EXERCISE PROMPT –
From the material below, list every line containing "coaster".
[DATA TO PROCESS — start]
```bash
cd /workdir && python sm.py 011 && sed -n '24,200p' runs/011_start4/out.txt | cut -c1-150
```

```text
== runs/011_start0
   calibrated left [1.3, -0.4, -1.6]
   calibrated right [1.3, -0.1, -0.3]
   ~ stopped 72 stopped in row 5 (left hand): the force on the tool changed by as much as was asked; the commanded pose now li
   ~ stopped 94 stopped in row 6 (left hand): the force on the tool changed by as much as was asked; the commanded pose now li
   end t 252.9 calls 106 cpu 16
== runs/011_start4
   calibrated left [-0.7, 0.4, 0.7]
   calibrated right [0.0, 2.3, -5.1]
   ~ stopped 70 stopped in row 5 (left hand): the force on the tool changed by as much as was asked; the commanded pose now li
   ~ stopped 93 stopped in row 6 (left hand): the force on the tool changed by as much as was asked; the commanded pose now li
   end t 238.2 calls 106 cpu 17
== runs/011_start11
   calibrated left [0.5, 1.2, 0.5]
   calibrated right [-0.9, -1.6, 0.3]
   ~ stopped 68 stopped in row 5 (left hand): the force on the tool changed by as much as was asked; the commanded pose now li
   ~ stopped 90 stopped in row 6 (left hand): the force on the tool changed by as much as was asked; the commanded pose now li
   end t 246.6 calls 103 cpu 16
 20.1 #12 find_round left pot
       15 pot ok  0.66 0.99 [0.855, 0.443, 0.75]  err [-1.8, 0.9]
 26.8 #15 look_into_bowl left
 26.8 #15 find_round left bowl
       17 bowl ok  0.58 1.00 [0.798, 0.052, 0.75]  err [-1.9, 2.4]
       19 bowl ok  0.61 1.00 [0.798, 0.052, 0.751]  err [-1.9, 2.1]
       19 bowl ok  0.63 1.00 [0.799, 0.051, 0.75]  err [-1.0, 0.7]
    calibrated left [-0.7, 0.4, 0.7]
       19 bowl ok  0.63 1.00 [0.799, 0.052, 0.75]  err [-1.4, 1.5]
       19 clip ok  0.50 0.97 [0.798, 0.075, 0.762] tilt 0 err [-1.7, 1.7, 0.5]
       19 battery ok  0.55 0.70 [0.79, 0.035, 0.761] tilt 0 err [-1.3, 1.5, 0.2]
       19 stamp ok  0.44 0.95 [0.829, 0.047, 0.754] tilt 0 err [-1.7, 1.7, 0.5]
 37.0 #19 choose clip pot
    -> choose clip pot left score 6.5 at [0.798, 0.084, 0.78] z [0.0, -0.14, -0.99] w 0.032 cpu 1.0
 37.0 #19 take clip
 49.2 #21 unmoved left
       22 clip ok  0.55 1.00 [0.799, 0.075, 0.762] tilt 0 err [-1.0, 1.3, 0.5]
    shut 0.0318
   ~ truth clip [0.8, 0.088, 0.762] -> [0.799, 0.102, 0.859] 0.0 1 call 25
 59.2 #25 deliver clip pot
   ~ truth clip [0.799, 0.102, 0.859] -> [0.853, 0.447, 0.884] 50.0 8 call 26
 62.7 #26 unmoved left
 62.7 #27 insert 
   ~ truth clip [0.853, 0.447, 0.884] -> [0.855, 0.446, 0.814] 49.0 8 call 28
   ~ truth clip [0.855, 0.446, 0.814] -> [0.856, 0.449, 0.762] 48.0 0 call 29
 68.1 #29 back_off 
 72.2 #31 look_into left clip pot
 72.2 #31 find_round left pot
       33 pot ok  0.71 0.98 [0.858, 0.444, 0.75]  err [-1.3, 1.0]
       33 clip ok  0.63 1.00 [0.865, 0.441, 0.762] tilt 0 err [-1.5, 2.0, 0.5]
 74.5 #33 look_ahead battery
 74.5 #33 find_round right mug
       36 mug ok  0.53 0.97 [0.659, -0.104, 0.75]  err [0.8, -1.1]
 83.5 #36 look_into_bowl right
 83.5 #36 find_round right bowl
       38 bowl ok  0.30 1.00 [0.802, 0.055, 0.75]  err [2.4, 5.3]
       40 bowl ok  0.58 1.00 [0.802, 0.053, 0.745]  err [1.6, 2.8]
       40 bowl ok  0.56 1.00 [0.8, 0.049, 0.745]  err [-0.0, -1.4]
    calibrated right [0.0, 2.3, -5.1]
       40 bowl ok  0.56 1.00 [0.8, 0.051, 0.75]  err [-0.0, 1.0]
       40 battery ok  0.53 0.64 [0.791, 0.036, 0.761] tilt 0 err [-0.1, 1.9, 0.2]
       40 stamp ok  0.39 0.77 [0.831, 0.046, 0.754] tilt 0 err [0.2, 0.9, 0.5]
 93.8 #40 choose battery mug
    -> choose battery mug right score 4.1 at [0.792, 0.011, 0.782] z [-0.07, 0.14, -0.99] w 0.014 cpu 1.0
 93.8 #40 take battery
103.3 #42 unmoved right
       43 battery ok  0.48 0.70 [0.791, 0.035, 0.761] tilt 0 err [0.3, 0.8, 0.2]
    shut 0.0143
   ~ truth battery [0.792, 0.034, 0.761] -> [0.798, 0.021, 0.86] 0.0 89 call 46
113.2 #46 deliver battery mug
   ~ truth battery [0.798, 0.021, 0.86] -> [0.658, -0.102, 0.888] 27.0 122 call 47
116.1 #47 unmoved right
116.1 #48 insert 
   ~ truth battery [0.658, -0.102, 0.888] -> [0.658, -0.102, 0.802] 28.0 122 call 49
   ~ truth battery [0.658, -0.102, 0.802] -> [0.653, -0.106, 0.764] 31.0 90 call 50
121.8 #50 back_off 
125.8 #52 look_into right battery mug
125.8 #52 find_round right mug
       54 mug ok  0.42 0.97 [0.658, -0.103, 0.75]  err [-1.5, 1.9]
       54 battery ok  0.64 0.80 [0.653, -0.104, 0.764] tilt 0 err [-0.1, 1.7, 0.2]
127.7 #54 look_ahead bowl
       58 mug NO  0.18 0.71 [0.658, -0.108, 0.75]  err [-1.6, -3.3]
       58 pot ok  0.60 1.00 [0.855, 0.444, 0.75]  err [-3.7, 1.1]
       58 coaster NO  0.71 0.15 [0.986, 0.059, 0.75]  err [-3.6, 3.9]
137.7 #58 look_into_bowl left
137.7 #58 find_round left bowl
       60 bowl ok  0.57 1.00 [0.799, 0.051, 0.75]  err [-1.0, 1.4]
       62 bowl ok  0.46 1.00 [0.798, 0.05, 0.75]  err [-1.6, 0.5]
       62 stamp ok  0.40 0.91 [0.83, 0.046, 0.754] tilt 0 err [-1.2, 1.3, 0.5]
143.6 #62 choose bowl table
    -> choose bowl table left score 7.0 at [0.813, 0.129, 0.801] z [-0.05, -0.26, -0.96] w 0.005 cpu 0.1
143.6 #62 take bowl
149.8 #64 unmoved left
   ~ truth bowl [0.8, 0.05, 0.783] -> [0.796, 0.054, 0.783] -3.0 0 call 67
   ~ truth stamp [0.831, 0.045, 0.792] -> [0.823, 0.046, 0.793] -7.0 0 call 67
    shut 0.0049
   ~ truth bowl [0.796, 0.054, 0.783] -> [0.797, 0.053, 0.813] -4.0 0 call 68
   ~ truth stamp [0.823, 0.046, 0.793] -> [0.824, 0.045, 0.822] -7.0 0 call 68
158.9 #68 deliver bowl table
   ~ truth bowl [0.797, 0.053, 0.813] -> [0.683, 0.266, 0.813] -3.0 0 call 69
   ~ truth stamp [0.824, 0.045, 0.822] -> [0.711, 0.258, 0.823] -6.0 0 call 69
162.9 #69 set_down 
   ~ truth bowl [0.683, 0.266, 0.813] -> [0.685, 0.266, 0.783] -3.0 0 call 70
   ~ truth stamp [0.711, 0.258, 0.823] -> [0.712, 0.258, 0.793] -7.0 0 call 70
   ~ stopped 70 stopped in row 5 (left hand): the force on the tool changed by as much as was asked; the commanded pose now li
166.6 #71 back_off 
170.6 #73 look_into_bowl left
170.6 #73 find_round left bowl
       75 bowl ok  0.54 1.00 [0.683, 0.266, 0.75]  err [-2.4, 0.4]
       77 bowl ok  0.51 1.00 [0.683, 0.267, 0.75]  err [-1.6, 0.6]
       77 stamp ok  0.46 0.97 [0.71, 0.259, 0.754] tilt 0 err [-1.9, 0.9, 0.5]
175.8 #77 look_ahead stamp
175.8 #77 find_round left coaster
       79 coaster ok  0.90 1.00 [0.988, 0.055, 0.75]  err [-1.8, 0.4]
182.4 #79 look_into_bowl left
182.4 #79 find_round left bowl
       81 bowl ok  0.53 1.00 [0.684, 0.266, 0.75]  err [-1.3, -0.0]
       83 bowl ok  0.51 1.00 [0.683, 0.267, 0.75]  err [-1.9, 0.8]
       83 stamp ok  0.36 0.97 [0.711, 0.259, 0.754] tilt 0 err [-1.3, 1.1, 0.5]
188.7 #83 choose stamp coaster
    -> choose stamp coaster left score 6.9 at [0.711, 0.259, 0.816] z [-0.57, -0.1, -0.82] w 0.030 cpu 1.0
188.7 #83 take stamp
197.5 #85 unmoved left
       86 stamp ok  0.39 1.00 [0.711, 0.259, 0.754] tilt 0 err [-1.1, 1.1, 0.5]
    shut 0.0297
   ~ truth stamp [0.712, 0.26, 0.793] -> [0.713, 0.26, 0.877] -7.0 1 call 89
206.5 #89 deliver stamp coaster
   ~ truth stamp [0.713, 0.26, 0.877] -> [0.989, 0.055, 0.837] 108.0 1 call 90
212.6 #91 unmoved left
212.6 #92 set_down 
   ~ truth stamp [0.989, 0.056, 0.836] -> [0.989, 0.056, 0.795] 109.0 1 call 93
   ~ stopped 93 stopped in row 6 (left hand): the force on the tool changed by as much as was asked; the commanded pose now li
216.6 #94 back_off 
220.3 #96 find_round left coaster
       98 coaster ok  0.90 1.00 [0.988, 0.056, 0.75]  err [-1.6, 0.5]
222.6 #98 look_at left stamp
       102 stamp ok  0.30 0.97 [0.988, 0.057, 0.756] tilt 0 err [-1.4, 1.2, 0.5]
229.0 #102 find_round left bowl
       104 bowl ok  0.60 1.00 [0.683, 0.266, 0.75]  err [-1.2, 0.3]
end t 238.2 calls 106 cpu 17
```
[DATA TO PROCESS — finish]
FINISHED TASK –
       58 coaster NO  0.71 0.15 [0.986, 0.059, 0.75]  err [-3.6, 3.9]
175.8 #77 find_round left coaster
       79 coaster ok  0.90 1.00 [0.988, 0.055, 0.75]  err [-1.8, 0.4]
188.7 #83 choose stamp coaster
    -> choose stamp coaster left score 6.9 at [0.711, 0.259, 0.816] z [-0.57, -0.1, -0.82] w 0.030 cpu 1.0
206.5 #89 deliver stamp coaster
220.3 #96 find_round left coaster
       98 coaster ok  0.90 1.00 [0.988, 0.056, 0.75]  err [-1.6, 0.5]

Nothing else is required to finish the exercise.